Dr Raajit Rampal Discusses Disease Modification and Emerging Therapies in Polycythemia Vera


Raajit Rampal, MD, PhD, of Memorial Sloan Kettering Cancer Center, discusses the potential of a disease-modifying therapy in polycythemia vera, treating high-risk vs low-risk patients, and emerging therapies in the pipeline.

Achieving a disease-modifying therapy for polycythemia vera might require adjusting the end points in a study needed for a drug to be approved, said Raajit Rampal, MD, PhD, hematologic oncologist, associate attending physician, Memorial Sloan Kettering Cancer Center.

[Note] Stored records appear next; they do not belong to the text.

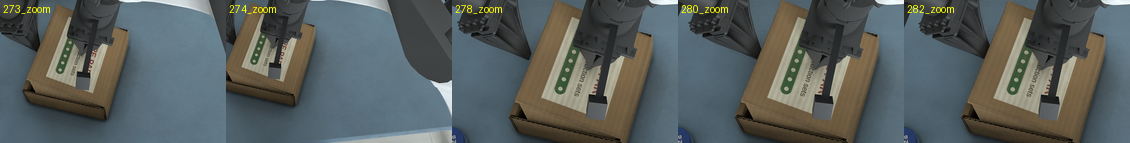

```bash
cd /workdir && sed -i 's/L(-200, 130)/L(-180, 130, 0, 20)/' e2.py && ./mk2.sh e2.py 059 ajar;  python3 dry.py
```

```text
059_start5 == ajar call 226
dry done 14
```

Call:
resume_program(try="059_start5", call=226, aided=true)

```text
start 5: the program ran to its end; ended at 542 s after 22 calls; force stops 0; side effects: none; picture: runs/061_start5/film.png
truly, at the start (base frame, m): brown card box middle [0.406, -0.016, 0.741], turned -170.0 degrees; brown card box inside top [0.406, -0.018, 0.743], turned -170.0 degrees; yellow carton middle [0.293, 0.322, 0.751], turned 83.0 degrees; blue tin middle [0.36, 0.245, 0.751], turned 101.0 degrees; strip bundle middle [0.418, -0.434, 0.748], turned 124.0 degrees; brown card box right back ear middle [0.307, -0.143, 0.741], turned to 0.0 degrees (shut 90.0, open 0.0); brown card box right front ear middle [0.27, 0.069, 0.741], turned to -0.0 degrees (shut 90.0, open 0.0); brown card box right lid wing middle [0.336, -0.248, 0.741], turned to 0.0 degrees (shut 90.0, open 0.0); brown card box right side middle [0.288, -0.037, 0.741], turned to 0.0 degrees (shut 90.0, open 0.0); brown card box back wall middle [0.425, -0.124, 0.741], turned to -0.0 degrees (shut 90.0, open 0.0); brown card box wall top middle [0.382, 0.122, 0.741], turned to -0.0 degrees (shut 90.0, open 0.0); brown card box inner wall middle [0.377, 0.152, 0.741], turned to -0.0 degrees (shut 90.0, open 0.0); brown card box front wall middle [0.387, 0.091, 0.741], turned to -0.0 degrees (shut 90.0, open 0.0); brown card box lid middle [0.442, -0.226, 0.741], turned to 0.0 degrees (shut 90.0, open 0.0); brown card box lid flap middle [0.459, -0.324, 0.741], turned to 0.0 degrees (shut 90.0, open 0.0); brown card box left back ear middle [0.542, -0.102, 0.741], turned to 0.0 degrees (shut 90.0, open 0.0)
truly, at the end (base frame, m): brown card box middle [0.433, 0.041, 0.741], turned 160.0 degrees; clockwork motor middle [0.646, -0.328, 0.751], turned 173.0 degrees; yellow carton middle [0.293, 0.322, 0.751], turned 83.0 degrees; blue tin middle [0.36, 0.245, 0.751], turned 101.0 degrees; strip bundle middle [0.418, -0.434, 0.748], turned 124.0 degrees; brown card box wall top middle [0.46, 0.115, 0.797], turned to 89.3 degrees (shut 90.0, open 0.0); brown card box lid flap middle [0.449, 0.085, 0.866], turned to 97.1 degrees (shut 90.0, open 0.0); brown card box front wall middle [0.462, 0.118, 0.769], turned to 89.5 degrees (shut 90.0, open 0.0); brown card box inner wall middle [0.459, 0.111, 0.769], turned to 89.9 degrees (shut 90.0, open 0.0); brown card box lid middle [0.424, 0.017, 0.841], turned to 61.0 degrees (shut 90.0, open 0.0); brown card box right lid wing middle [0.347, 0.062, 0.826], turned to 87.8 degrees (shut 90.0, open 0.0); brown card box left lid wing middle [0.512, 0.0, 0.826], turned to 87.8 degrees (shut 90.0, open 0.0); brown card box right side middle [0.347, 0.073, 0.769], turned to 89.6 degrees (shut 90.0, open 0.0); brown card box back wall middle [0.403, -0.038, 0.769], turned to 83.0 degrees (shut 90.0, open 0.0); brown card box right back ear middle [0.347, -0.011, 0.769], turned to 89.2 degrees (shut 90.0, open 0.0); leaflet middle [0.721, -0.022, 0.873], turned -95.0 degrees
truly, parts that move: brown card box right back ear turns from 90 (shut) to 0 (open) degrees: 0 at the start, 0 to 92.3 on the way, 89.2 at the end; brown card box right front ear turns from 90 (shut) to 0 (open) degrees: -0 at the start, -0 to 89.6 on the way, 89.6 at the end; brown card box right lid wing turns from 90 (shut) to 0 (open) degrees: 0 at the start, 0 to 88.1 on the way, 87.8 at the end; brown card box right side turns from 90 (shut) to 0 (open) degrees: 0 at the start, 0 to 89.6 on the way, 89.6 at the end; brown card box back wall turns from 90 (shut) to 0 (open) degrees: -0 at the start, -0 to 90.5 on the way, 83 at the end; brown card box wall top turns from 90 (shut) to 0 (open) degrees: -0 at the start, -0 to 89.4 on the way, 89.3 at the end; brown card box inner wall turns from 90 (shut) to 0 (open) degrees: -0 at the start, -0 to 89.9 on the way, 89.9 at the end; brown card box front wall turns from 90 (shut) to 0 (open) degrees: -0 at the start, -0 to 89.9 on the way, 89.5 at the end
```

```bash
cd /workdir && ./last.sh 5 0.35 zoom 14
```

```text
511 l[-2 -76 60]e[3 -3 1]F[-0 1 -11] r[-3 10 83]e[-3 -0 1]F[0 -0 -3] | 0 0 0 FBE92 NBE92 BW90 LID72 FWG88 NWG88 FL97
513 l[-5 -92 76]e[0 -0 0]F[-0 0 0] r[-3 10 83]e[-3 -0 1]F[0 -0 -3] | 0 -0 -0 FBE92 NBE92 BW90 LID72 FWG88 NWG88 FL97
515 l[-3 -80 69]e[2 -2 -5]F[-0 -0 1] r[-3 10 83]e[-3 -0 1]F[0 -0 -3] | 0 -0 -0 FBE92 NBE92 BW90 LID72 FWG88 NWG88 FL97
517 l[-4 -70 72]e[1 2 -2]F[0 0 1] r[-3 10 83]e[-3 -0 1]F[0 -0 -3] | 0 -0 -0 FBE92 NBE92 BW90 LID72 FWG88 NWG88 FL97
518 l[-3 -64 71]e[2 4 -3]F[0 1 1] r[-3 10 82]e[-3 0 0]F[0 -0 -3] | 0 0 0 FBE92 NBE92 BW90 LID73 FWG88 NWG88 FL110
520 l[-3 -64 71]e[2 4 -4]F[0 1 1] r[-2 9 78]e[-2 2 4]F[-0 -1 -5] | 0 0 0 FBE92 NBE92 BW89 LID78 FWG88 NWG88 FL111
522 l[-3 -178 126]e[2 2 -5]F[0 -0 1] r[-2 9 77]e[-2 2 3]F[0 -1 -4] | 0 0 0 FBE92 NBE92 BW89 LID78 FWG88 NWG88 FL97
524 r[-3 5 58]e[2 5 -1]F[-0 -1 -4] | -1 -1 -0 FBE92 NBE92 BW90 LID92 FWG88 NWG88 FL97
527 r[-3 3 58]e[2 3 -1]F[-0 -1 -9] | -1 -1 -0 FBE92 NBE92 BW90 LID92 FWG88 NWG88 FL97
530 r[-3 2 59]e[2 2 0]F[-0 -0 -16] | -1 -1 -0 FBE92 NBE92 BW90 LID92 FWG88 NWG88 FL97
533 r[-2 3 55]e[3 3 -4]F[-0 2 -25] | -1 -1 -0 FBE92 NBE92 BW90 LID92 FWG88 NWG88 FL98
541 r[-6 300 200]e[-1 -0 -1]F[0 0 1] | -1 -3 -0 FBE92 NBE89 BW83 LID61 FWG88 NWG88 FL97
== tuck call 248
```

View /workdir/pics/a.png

Currently, there are no disease-modifying treatments in polycythemia vera, but it is being explored. What might such a therapy look like?

If we talk about disease modification, the first question is, what do you mean by disease modification? I think, what we would want is for our patients to live the longest and fullest life, free of the symptoms or burdens of their disease. To me, that is the sort of working definition of disease modification. From there, one can try to come up with biological definitions of things like depleting the stem cell, which are important things. But keeping this on a patient level, what we want for our patients [is a life free of disease burden]. How do we think about therapies that address those issues?

Part of it is a regulatory conundrum in the sense that studies have to meet certain end points for drugs to get approved, but the way we study the drugs is relative to the definitions of the end points that make the drugs successful. In many cases, [the end point is asking] are you controlling the hematocrit adequately? That's one of the major things in polycythemia vera. But in order to really try to get at the question of disease modification, we've got to think about changing the end points of our studies to reflect that.

What are the things that are going to best correlate with the idea that you aren't keeping patients free of the catastrophic consequences of their disease, like blood clots, like [disease] turning into leukemia or myelofibrosis? Are you controlling the patient's symptoms to an adequate degree? Those are the things that I think are fundamental. But we've got to change the end points of our studies to really get at that.

How do treatments differ between patients with high-risk and low-risk polycythemia vera?

Right now, the paradigm is that in patients who are low risk, we treat people with aspirin and phlebotomy to keep the hematocrit level under 45%, and if they're high risk, we put them on a therapeutic intervention like Hydrea [hydroxyurea] or ropeginterferon or pegylated interferon. That's the current paradigm. If patients are having lots of phlebotomies or they're having symptoms, then it's reasonable to think about putting them on a therapy.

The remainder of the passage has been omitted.